Friday, 19 September 2014

A Storm Tossed Coast

This week we decided to drive down to the coast. Two reasons: Marcia has been making a few tiny changes to the book in production (that is the one that will be published in 2015) and wanted to check to make sure that these were right and I needed a couple of photographs for this seemingly never ending saga on books about Marcia's books. It seemed logical to combine these two requirements and so we set off for Dartmouth and across to Torcross in order to meet the first part of the job and then on to Lannacombe just the other side of Start Point so that I could do my bit.

Even now, after all these years, I am astonished at how thorough Marcia is: in the past I have said that if she records that such-and-such a flower is out on such-and-such a day at such-and-such it is because she has been there and seen it with her own eyes. Well, here she was being thorough once again – not that she needed to bother as her memory had proved to be absolutely spot on.

In so far as any of Marcia's books are set in a given time (and most of them are although there is no direct reference to exact dates), this book is set in the autumn of 2013 – and finishes just before Christmas. Then, in the following February, storms hit the south coast and caused a great deal of damage not only to property but to many businesses in the area.

This was the first time we had come down to the coast since those storms (to Dartmouth, yes, but not along the coast) and there is still ample evidence of those 'extreme weather events' as our politically correct weather forecasters insist on describing them – a very bad habit that has been taken up by the media generally. A gale is a gale, a storm is a storm, the tail end of a hurricane is the tail end of a hurricane and heavy rain is, well, heavy rain. Still . . .


We stopped briefly in the car park in Torcross line where we, too, enjoyed ice creams. It is interesting to remember that when I started driving the road was slightly to the seaward side of this car park and had to be realigned inland after heavy storms in 2001 undermined the road's foundations. Well, the same thing happened again but this time, fortunately, it was only the car park that suffered. Last year the cars nearest the sea would have been parked facing the beach. Now the authorities have had to lay temporary wooden barriers to keep vehicles away from the edge, parking parallel to it. This problem is not going to go away and we can expect further damage to this shingle bank (for that is what it is) until, one day, it allows the sea to break through into the Ley behind it. This is not a question of “if” but of “when” and the best estimates are all placed in this century.
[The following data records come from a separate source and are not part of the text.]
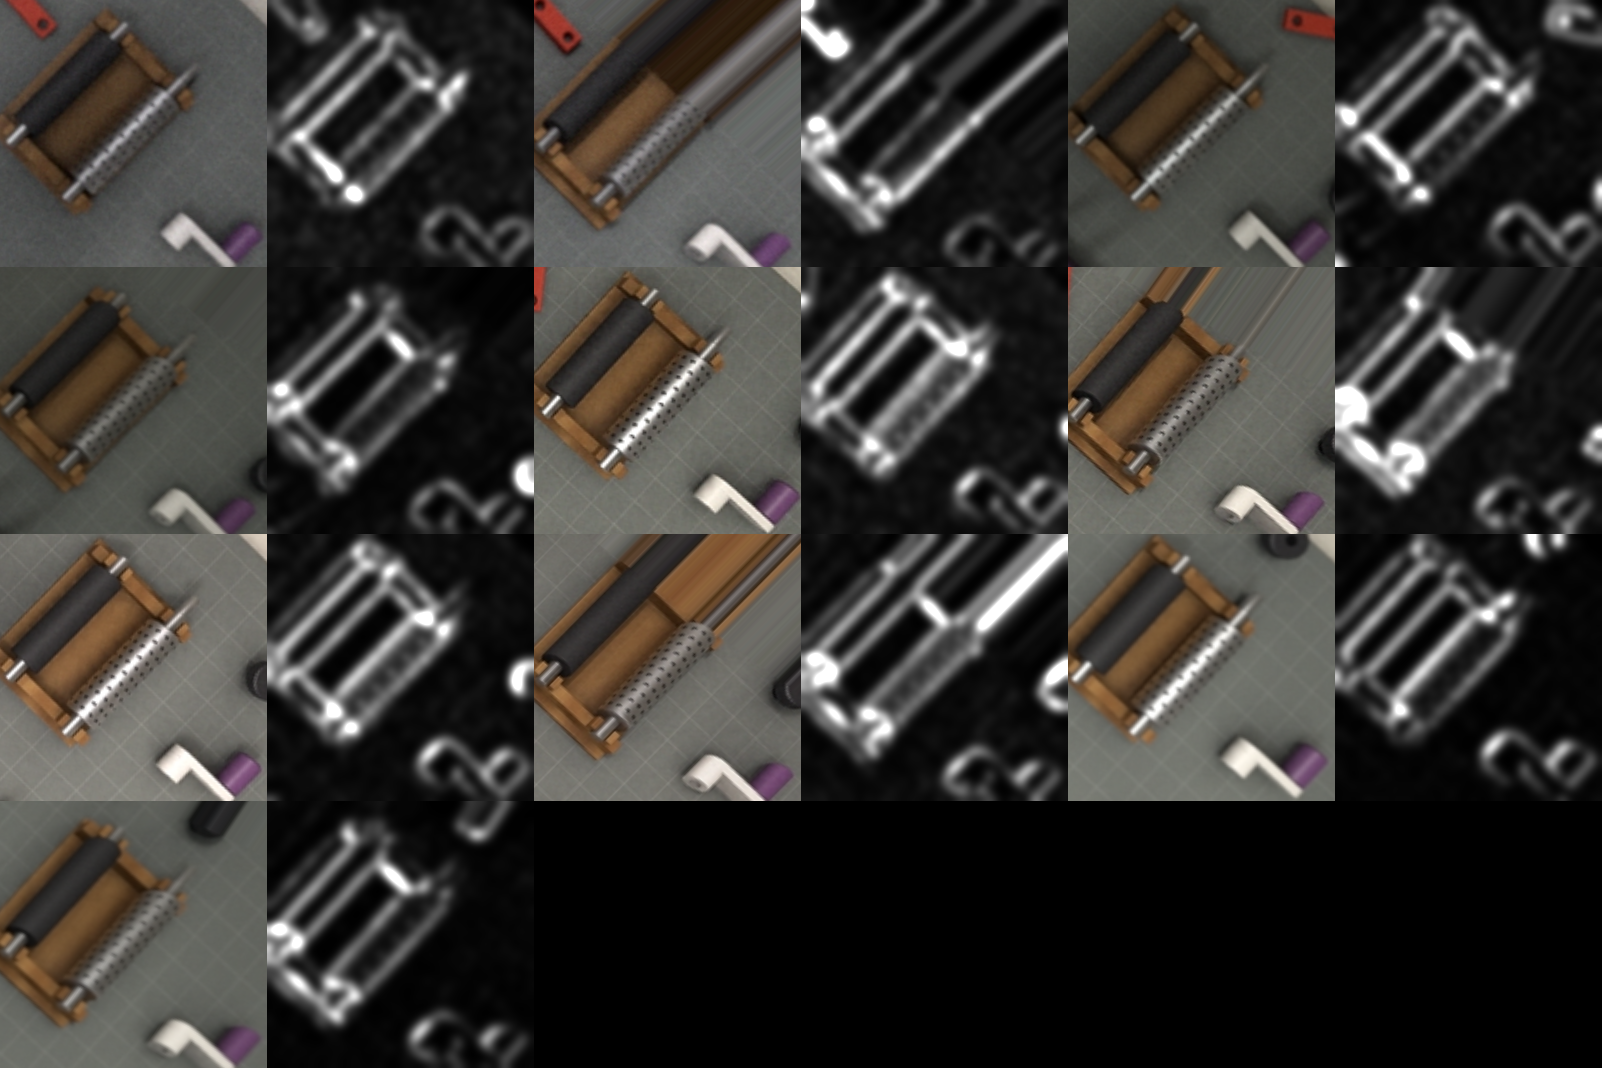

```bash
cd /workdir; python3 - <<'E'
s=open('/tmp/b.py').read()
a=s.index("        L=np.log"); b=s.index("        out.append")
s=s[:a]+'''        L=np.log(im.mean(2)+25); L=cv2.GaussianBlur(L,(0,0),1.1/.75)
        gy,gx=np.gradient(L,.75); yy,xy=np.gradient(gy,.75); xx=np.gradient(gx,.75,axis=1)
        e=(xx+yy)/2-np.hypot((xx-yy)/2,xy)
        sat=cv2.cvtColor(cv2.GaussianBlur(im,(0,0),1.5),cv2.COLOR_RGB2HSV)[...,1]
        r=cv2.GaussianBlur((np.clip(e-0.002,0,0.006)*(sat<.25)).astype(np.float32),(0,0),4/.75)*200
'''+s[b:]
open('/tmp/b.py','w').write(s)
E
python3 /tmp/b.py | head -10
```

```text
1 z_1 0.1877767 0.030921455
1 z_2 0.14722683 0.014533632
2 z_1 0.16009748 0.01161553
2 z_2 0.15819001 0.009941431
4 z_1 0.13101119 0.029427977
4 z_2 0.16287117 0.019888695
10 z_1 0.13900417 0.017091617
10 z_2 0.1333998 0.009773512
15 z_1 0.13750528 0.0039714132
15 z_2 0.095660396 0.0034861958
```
Then we passed The Boathouse. You may remember that I mentioned this place in my last blog of 2013 and showed you some pictures of it and the people who work in there.


Well, this is how it looks today. Having been battered by the waves – all the windows were broken and the seas surged into the building – a week or so later there was a devastating fire which left the property a total wreck. As you can see, it remains shrouded in scaffolding and canvas. It is hoped that they will be able to open in time for the 2015 season.


Much the same happened back in the 1970's when almost all the properties facing the sea in Torcross had to be rebuilt and a new sea wall was constructed which, or so it was thought at the time, would make sure the same thing never happened again.


And so to Lannacombe which has also changed completely. This was the cove that inspired “the cove” in Second Time Around. Here we have Marcia standing by the stream that runs down over the beach – a stream in which she played as a small child. So far so good.


Here we see that tons of large boulders have been piled at the top of the beach in the hope that they will take most of the power out of the waves. If this fails the house and, of course, the business operated from it which includes bed & breakfast and a camp site, will have to be relocated.


Meanwhile this photograph shows where the sea ripped away part of the cliff – where you can see the unweathered red sandstone. The South Coast Footpath runs just above it and it would not take more than another small cliff fall for that to become unsafe. Clearly the path could be rerouted but it would be a very expensive operation. My guess is that if there is further damage, the path between here and Start Point will be closed and people will have to walk inland which will be a long and rather boring detour.

However, despite all we had a very happy time revisiting these old haunts: haunts much alive with a number of Marcia's characters. Perhaps one day she will revisit the cove and find out what happened to the people living down there during the storms of February 2014.


Meet Martha – sometimes called Martha Tydfil – who also answers to the name of Monkey (that best describing her character).